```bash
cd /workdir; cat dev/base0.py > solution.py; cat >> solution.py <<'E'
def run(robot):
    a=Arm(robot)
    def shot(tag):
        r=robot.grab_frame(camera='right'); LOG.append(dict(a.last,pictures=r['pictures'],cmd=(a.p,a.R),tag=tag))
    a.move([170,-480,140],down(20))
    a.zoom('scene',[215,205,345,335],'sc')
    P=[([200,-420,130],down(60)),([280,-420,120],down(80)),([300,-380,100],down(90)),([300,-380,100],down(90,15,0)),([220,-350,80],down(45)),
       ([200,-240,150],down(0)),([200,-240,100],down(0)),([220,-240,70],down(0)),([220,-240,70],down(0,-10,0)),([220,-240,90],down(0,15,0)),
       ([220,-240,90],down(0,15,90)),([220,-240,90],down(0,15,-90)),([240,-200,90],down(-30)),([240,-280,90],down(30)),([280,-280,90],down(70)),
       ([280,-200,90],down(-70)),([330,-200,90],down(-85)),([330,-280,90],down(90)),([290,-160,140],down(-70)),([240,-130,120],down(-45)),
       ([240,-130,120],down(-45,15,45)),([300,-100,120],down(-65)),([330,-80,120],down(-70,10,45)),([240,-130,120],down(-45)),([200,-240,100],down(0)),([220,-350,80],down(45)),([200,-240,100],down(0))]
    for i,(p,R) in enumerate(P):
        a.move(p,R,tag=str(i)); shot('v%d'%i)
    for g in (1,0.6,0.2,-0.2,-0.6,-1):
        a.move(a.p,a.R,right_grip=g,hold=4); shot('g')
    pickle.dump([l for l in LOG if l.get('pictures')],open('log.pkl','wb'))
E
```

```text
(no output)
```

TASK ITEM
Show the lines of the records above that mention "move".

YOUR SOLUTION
    a.move([170,-480,140],down(20))
        a.move(p,R,tag=str(i)); shot('v%d'%i)
        a.move(a.p,a.R,right_grip=g,hold=4); shot('g')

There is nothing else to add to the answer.